According to the Chronicle of Higher Education, my Texas A&M colleagues up the road in College Station now get the privilege of being evaluated based on their bottom-line "financial value" to the university.  Take how much money the professor brings in (including some $ from tuition of the number of students taught), subtract their salary, and there you go.  This raises problematic points that should be obvious to anyone with two brain cells to rub together.  First, I guess it sucks to be in the humanities and social sciences - you almost certainly have negative value in this ranking. Congratulations, you leeches who take salary and don't bring in big research funding!  Second, it firmly establishes that the service contributions of faculty to the university are worthless in this ranking scheme.  Third, it establishes that the only measure of your educational contribution is how many students you teach - purely quantity, so if you teach large intro classes you're somehow valuable, but if you teach smaller upper division courses, you're less valuable.  Gee, that's not simplistic at all.  Now, the article doesn't actually say how these rankings will be used, but I'm having a hard time imagining ways that this metric is a good idea.

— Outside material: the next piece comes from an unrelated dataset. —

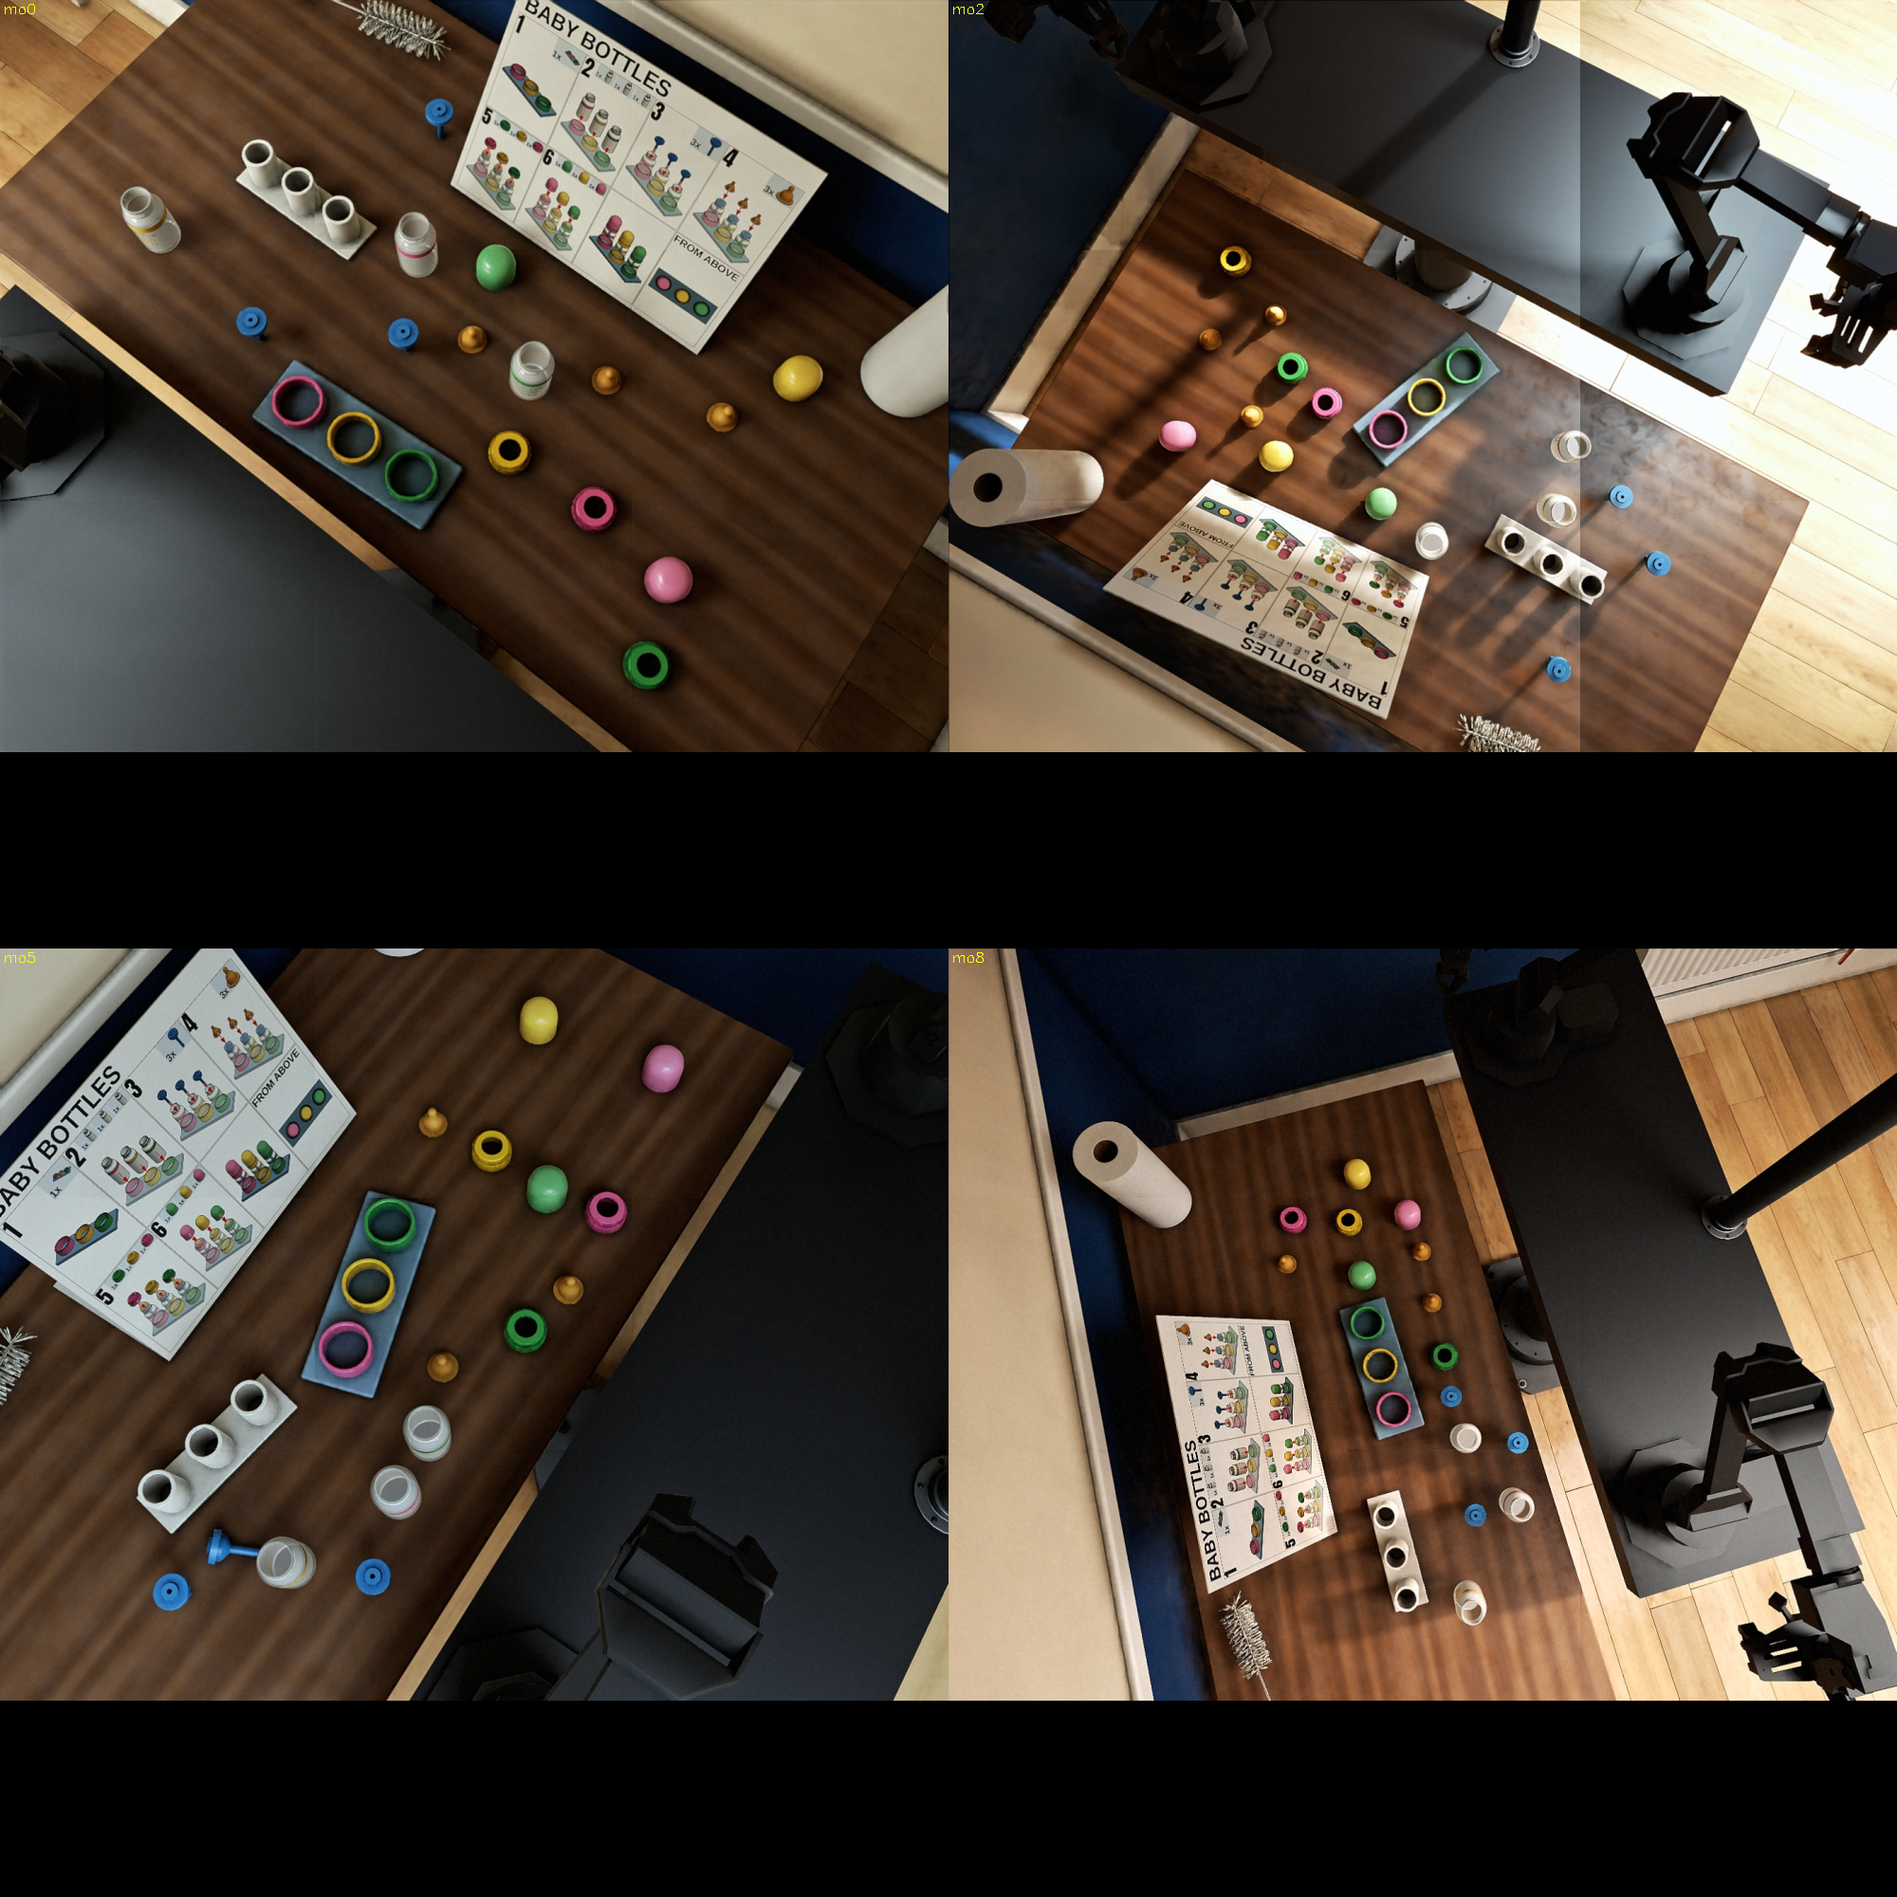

Wednesday, September 01, 2010

Silicon oxide and all that.

It's been a busy week work-wise; hence the low rate of blogging.  However, I would be remiss if I failed to talk about the science behind a paper (on which I am a coauthor) that was mentioned on the front page of the New York Times yesterday.  A student, Jun Yao, co-advised by my colleagues Jim Tour and Lin Zhong, did a really elegant experiment that has gotten a lot of attention, and the science is pretty neat.  Here's the deal.  Lots of people have done experiments where they've seen what appears to be nonvolatile switching of the electrical resistance in various nanoscale systems (e.g., junctions in nanotubes and other nanomaterials).  That is, what is observed is that, with the use of voltage pulses, the electrical resistance of a device may be programmed to be comparatively high or comparatively low, and that state is preserved for a looooong time.  Long story short:  sometimes this behavior has nothing in particular to do with the nanoscale system being studied, and really results from the properties of the underlying or nearby silicon oxide, which is generally treated as inert and boring.  Well, as people in the Si industry can tell you at length, it turns out that silicon oxide isn't necessarily inert and boring.   What Jun showed via some elegant cross-sectional transmission electron microscopy is that when big voltage pulses are applied across small distances, it is possible to modify the oxide, effectively doing electrochemistry, and turning some of the oxide back into Si nanocrystals.  When those nanocrystals give a hopping path from one electrode to the other, the device is "on".  When that path is broken, the device is "off".  The resulting nanocrystals themselves are quite small, on the order of a few nm.  Hence the excitement about possibly using this approach for very dense, nonvolatile memory.  There are, of course, a great many engineering issues to be overcome (there's no need to tell me about that in the comments....), but it is definitely a pretty science result.